Es verdad que la revisión de los perfiles de los aspirantes a rectoría es una tarea que debemos atender si queremos conocer quiénes son las personas que pretenden dirigir a la UNAM en los próximos cuatro u ocho años en caso de reelección; y es verdad también que es necesario diferenciar entre un perfil y otro. Sin embargo, estrechar el debate en torno a estas coordenadas políticas, implica también estrechar nuestra participación, desde la organización estudiantil, al mero acto de apoyar o rechazar la candidatura de tal o cual personaje. Además, pareciera que estamos olvidando que la designación de rector en la UNAM es precisamente una designación a cargo de los 15 notables de la Junta de Gobierno y no una elección directa, libre y secreta de la comunidad universitaria. No habría manera de asegurar que nuestro respaldo o rechazo a algún candidato sea tomado en cuenta por la Junta de Gobierno, ya que, si bien la Legislación Universitaria estipula que este órgano abrirá durante el proceso una etapa de exploración de la opinión de la comunidad universitaria, no hay manera de saber cuántos universitarios mostraron respaldo o rechazo a tal o cual candidato y, en ese sentido, saber cómo se orientó la decisión de los miembros de la Junta de Gobierno, para quienes, por cierto, una carta firmada por el presidente de la república —o algún sector de la burocracia universitaria— puede valer más que una carta firmada por 100 mil estudiantes.
El debate actual se ha reducido al siguiente dilema: “O apoyamos a Rosaura Ruiz o permitimos que Sergio Alcocer o Bolívar Zapata, como candidatos del régimen, lleguen a rectoría”. Un dilema impreciso si nos preguntamos: ¿por qué tememos tanto que candidatos como estos últimos lleguen a la rectoría de la UNAM?, ¿por qué una autoridad personal puede tener tanta influencia sobre una de las universidades más grandes de América Latina?, o peor aún ¿por qué el gobierno federal puede intervenir en una universidad que se dice autónoma?

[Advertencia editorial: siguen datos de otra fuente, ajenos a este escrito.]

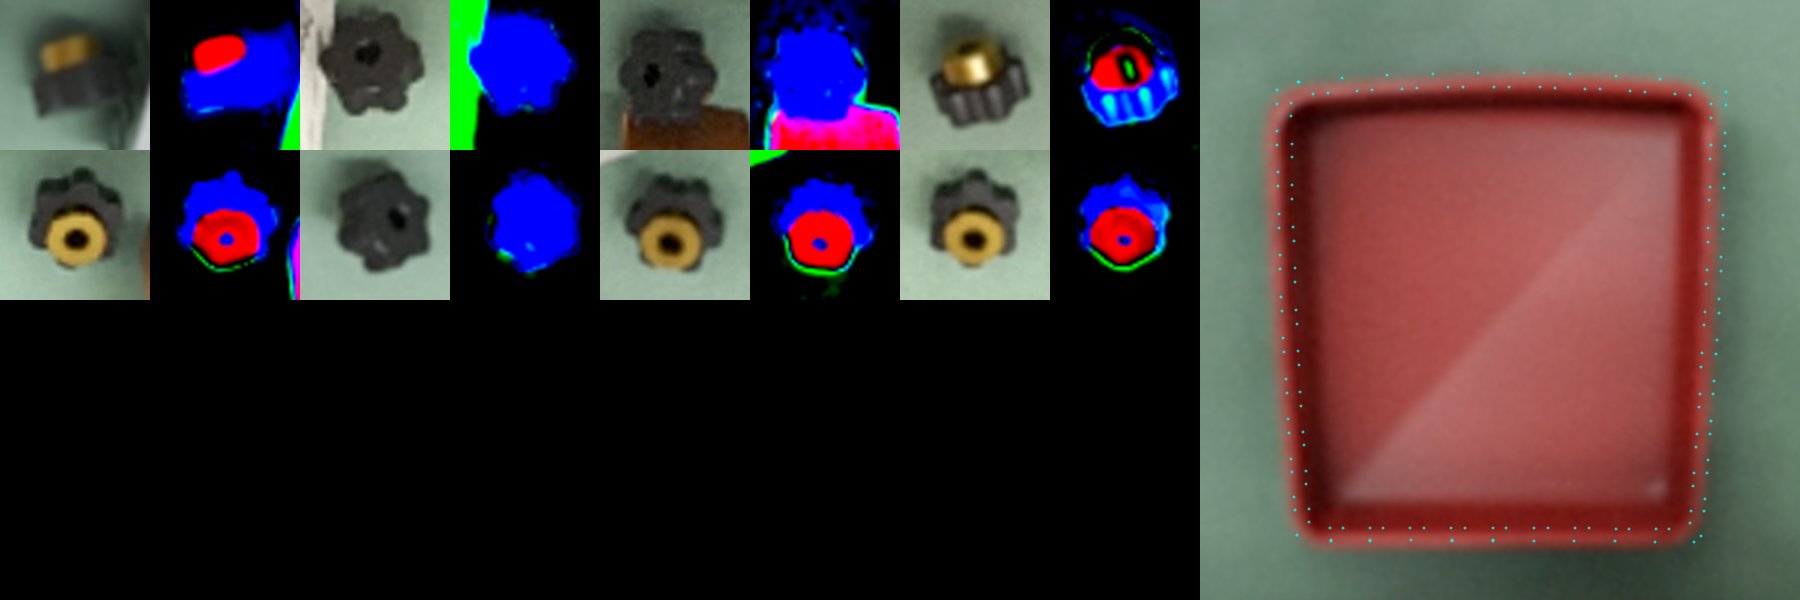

El gobierno de la UNAM se rige mediante la Ley Orgánica de 1945, de la que se deriva una estructura de gobierno jerárquica, vertical, autoritaria y con una alta concentración del poder en la burocracia universitaria. Recordemos que el rector es designado por la Junta de Gobierno, cuyos miembros son nombrados por el Consejo Universitario, un órgano colegiado que es, a su vez, dominado tradicionalmente por el rector en turno, a través de los llamados consejeros ex oficio conformados por los 59 directores de escuelas, facultades e institutos y que no fueron elegidos de manera directa por la comunidad, sino a través de una terna que envía el rector a la Junta de Gobierno. Los directores deben su nombramiento al rector, y con mucha regularidad representan un voto fiel en el Consejo Universitario.
Los directores, además, tienen influencia en el nombramiento de estudiantes y profesores para consejos técnicos y el consejo universitario, e influyen en la asignación de plazas para profesores. Son además miembros del Colegio de Directores, en donde se llegan a trabajar y acordar reglamentos que después se imponen en el Consejo Universitario. Pero, por si no fuera suficiente, los directores forman parte de los Consejos Técnicos de Investigación, conformados en su mayoría por autoridades designadas por el rector de la universidad.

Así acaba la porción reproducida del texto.